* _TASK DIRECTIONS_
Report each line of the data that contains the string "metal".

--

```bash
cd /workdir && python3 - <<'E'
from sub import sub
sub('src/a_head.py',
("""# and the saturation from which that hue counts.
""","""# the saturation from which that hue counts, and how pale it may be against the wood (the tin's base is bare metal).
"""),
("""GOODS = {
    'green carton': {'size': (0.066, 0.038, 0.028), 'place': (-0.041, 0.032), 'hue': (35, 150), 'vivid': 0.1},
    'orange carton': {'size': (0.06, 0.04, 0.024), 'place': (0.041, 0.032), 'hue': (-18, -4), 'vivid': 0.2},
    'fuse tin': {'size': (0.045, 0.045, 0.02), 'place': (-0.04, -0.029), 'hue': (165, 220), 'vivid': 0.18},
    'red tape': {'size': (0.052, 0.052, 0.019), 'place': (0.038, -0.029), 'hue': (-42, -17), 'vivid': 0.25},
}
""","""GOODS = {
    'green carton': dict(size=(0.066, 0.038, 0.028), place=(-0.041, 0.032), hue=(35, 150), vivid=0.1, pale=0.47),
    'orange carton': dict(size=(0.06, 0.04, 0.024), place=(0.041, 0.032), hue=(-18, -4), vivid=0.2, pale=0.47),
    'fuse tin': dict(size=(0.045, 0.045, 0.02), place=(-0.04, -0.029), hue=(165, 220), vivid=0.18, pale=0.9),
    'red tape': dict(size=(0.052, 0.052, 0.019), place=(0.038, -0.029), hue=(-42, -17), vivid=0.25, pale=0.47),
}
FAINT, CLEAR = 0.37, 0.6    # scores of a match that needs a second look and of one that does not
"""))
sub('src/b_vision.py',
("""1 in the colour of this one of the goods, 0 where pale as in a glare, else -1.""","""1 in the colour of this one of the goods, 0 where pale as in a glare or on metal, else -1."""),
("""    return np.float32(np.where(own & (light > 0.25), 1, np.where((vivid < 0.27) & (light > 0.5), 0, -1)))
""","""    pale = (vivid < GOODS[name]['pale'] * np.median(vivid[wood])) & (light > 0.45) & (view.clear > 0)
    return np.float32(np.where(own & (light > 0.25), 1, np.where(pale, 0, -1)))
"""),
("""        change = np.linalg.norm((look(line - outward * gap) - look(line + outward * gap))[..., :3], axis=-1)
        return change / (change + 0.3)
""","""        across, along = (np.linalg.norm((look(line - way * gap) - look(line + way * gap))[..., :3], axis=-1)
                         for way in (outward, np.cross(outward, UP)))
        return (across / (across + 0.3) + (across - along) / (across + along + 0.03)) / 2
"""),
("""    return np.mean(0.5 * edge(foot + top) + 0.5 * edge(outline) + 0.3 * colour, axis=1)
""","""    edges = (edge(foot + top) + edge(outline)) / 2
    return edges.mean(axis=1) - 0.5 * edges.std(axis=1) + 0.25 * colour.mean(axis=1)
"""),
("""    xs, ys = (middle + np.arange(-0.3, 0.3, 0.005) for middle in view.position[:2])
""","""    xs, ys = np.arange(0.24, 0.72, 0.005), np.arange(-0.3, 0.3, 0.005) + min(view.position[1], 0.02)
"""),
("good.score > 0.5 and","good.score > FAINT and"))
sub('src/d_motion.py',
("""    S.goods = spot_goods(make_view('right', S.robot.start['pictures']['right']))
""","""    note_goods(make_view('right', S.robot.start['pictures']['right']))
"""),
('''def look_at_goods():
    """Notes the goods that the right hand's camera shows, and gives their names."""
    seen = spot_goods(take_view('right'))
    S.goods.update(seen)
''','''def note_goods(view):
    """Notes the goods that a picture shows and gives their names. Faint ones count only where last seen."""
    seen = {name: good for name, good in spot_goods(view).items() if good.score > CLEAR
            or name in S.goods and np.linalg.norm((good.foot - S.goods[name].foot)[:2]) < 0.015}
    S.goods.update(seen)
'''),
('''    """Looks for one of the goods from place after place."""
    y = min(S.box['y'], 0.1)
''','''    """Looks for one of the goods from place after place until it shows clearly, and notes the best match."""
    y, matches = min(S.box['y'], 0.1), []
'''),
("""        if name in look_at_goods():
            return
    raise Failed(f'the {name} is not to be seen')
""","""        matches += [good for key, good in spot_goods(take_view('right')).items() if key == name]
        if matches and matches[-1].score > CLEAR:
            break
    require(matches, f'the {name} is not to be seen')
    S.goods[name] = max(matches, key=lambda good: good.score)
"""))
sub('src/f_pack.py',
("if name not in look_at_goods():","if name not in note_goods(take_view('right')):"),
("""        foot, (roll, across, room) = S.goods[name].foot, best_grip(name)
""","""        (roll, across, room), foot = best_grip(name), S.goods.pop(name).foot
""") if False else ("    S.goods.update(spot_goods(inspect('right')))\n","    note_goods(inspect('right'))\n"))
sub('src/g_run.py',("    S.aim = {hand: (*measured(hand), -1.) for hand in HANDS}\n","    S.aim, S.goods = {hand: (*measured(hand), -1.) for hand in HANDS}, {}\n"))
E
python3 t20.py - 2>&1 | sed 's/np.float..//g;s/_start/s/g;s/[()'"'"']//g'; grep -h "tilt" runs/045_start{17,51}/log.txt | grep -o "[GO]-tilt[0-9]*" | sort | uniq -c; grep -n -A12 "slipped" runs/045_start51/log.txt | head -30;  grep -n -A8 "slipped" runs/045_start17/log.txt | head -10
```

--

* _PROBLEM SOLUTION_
""","""# the saturation from which that hue counts, and how pale it may be against the wood (the tin's base is bare metal).
("""1 in the colour of this one of the goods, 0 where pale as in a glare, else -1.""","""1 in the colour of this one of the goods, 0 where pale as in a glare or on metal, else -1."""),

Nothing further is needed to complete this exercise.